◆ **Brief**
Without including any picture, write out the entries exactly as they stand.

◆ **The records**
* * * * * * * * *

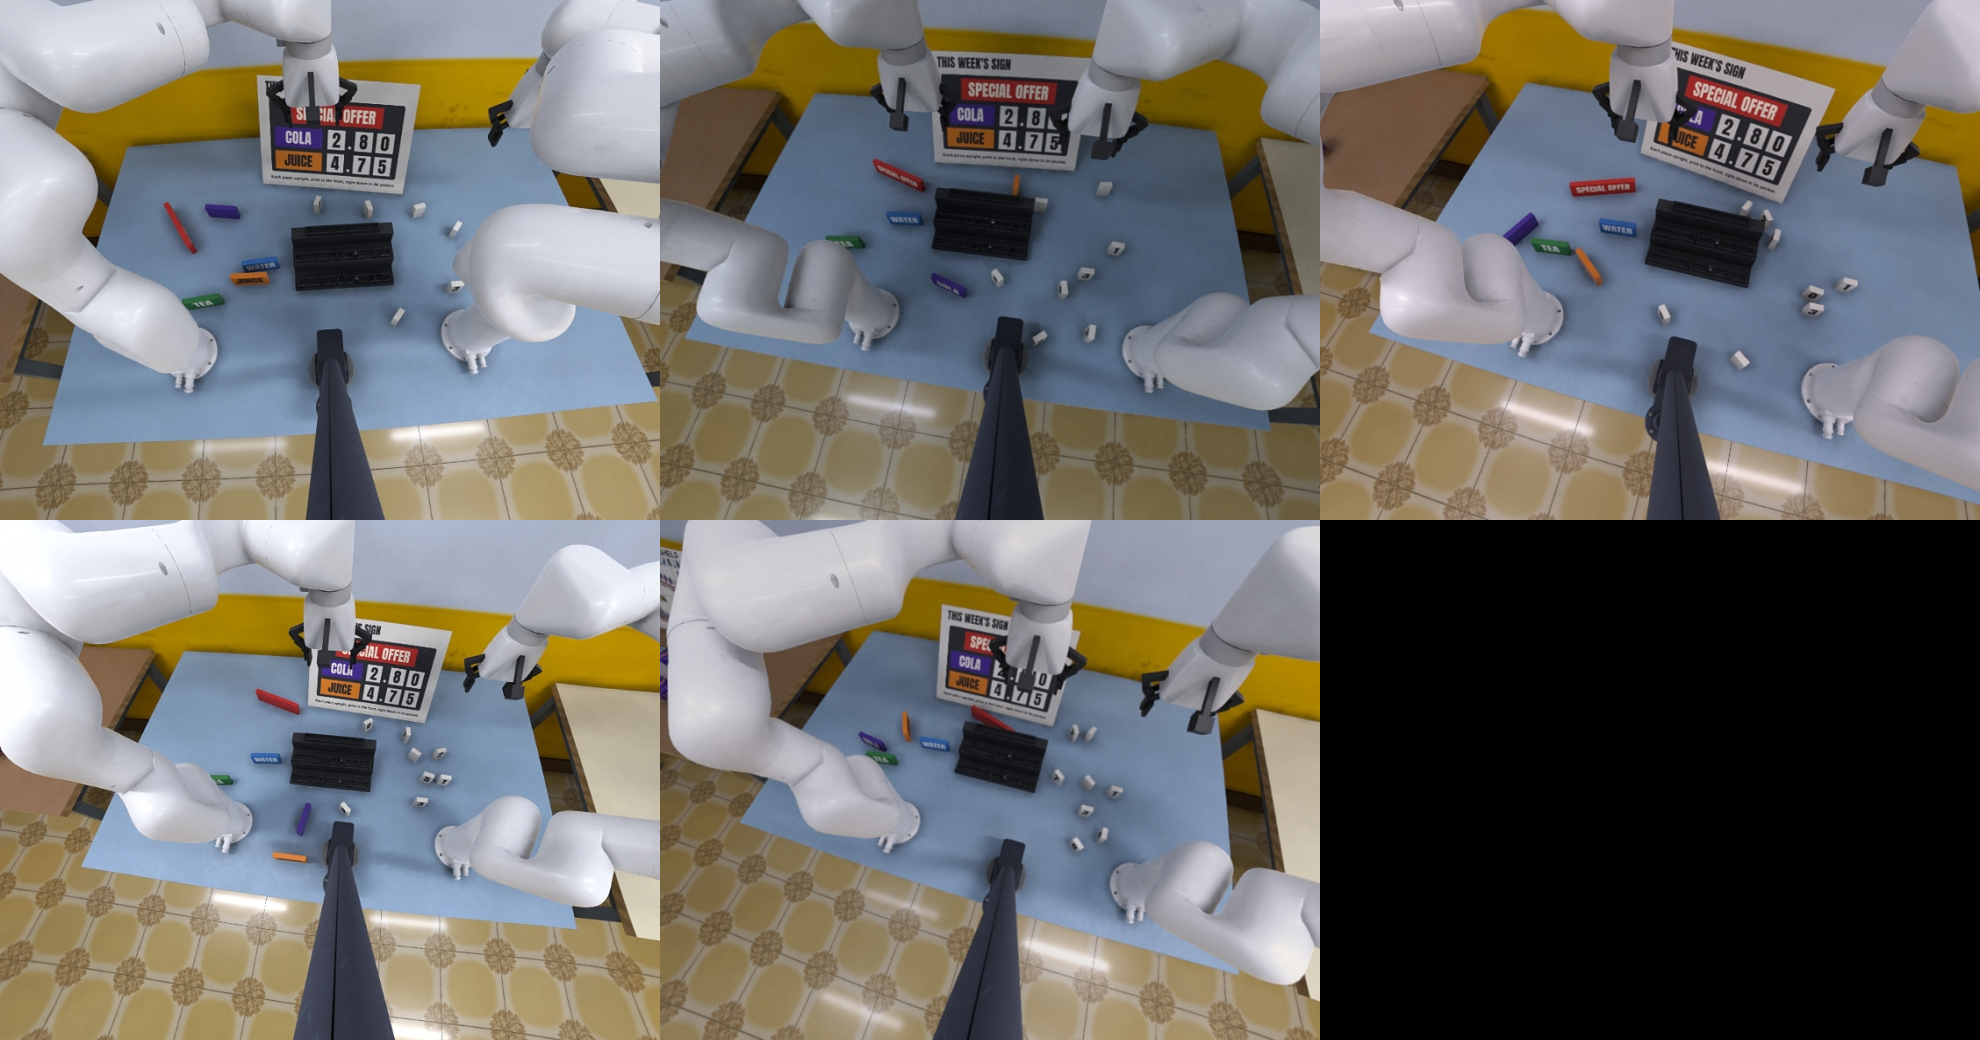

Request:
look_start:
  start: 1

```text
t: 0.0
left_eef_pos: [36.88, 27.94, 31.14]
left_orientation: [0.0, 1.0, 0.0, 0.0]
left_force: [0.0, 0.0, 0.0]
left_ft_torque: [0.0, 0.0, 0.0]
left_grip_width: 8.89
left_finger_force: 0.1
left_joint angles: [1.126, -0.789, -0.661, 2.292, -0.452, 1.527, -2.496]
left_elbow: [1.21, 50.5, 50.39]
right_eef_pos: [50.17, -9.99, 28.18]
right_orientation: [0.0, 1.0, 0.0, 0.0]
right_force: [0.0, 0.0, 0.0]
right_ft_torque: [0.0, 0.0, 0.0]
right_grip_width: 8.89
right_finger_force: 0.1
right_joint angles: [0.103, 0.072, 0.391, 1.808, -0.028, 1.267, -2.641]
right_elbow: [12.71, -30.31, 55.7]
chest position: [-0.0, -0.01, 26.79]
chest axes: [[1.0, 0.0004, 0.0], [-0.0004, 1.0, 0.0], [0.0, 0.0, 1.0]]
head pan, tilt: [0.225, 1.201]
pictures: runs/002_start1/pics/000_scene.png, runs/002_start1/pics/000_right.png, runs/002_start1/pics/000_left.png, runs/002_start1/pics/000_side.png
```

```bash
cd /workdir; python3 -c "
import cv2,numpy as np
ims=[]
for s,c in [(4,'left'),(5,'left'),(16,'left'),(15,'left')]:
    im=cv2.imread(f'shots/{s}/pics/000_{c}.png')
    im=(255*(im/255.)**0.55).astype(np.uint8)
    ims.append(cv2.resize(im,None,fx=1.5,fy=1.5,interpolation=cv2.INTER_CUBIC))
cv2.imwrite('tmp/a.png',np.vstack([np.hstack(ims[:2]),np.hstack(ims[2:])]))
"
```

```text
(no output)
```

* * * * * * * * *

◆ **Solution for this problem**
Request:
look_start:
  start: 1

```text
t: 0.0
left_eef_pos: [36.88, 27.94, 31.14]
left_orientation: [0.0, 1.0, 0.0, 0.0]
left_force: [0.0, 0.0, 0.0]
left_ft_torque: [0.0, 0.0, 0.0]
left_grip_width: 8.89
left_finger_force: 0.1
left_joint angles: [1.126, -0.789, -0.661, 2.292, -0.452, 1.527, -2.496]
left_elbow: [1.21, 50.5, 50.39]
right_eef_pos: [50.17, -9.99, 28.18]
right_orientation: [0.0, 1.0, 0.0, 0.0]
right_force: [0.0, 0.0, 0.0]
right_ft_torque: [0.0, 0.0, 0.0]
right_grip_width: 8.89
right_finger_force: 0.1
right_joint angles: [0.103, 0.072, 0.391, 1.808, -0.028, 1.267, -2.641]
right_elbow: [12.71, -30.31, 55.7]
chest position: [-0.0, -0.01, 26.79]
chest axes: [[1.0, 0.0004, 0.0], [-0.0004, 1.0, 0.0], [0.0, 0.0, 1.0]]
head pan, tilt: [0.225, 1.201]
pictures: runs/002_start1/pics/000_scene.png, runs/002_start1/pics/000_right.png, runs/002_start1/pics/000_left.png, runs/002_start1/pics/000_side.png
```

```bash
cd /workdir; python3 -c "
import cv2,numpy as np
ims=[]
for s,c in [(4,'left'),(5,'left'),(16,'left'),(15,'left')]:
    im=cv2.imread(f'shots/{s}/pics/000_{c}.png')
    im=(255*(im/255.)**0.55).astype(np.uint8)
    ims.append(cv2.resize(im,None,fx=1.5,fy=1.5,interpolation=cv2.INTER_CUBIC))
cv2.imwrite('tmp/a.png',np.vstack([np.hstack(ims[:2]),np.hstack(ims[2:])]))
"
```

```text
(no output)
```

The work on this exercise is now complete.